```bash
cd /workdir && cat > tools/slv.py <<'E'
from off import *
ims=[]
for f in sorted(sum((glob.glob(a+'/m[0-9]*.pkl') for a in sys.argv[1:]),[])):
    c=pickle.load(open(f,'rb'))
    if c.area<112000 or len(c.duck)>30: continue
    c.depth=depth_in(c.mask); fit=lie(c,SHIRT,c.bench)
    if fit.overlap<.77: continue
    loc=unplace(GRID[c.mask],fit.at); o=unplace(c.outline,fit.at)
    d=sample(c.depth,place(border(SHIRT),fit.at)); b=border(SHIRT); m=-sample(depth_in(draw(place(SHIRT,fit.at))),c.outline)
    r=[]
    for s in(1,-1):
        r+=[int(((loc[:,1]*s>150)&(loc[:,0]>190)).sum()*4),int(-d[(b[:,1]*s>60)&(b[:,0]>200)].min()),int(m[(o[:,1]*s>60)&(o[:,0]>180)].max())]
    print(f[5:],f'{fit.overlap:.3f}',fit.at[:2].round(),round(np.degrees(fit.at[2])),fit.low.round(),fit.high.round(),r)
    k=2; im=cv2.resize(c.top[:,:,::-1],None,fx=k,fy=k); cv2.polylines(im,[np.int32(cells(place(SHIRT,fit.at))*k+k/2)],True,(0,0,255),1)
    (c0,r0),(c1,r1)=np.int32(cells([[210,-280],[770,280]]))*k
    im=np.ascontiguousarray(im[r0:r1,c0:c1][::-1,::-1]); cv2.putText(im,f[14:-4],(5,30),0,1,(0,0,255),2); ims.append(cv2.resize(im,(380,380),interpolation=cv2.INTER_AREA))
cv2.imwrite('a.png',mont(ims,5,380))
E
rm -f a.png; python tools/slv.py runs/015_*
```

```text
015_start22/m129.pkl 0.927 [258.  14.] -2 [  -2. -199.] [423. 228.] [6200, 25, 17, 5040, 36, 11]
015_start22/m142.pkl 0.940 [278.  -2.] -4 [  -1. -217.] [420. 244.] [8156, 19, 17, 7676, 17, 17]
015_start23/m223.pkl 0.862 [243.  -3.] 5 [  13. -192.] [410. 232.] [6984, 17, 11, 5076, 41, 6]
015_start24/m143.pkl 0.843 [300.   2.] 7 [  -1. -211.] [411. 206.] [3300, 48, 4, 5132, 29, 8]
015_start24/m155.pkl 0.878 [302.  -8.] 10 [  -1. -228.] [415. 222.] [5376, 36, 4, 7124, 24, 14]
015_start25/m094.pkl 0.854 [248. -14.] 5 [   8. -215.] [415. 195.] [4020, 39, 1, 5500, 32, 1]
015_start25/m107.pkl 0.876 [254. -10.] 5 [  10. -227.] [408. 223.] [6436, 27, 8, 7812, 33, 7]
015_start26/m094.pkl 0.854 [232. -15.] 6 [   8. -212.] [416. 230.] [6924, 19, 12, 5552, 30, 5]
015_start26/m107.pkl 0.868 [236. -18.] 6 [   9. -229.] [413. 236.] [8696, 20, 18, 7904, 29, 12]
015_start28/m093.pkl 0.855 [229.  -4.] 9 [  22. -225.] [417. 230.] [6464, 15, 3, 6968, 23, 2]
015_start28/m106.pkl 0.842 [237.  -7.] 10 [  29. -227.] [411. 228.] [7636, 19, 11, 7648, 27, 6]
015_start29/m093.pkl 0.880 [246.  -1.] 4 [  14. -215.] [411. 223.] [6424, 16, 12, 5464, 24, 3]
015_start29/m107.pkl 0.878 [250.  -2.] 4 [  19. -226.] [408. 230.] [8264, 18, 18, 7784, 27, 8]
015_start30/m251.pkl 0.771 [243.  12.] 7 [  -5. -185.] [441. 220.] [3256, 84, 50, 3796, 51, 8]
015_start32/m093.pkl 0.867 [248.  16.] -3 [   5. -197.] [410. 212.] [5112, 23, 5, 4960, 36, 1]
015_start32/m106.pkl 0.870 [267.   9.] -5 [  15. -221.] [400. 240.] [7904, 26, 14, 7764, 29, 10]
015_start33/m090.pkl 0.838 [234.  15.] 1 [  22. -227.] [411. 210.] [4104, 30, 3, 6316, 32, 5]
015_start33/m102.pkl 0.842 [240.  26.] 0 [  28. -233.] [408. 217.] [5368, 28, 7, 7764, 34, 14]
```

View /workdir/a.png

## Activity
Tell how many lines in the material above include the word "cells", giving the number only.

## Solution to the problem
2